Each log of firewood had been carved with ancient runes. They burned white, blue, and green. The dragonwood smelled strangely sweet. I heaved a good number of logs in, and the little licks of flame started crawling upward.

The last time I’d been here, to commission the swords I was now destroying, the fires had taken a long time to build. The heat needed to get into the stones of the furnace so it baked the ingots from all sides. They caught fairly quickly, but instead of roaring in flame, they smoldered. So I threw more logs on the first, and the fire climbed slowly. It was like little red ivy doing a century’s work in hours, but those hours were a long, long time.

I searched the forge and found Hasso’s assistants. They’d come to the same end as Hasso. He’d been beaten to pieces that bore the marks of knuckles and hands. His parts were still frozen. Once the fire got going, I threw them in. The furnace burned too hot to smell anything but wood and magic, for which I was immensely grateful. After that I tried to think of something to do or say, but other than the monotheists, no one prays in general. Still, I cremated the dead in their own forge, and I didn’t think they’d invoke their last curses on me for it.

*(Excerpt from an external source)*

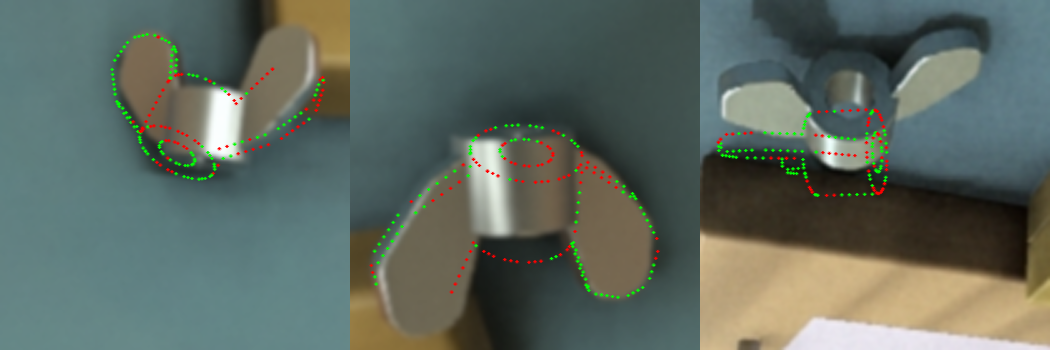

How had they come to this?

Hasso and his assistants had been Celestials of Androche’s lineage, distantly relate to Hoarfast. Androche’s son Coeus had left the family to take apprenticeship under the Clockwork Gods, and he had built himself a wife of gears. They had one hundred and forty three clicking, clanking children. Their children had married other Celestials, gods, and spirits as they could, or bred with them as they willed, and Hasso had had no gears or springs in him. When we’d met before, I’d thought he had oread blood in him. It was too late to figure out now.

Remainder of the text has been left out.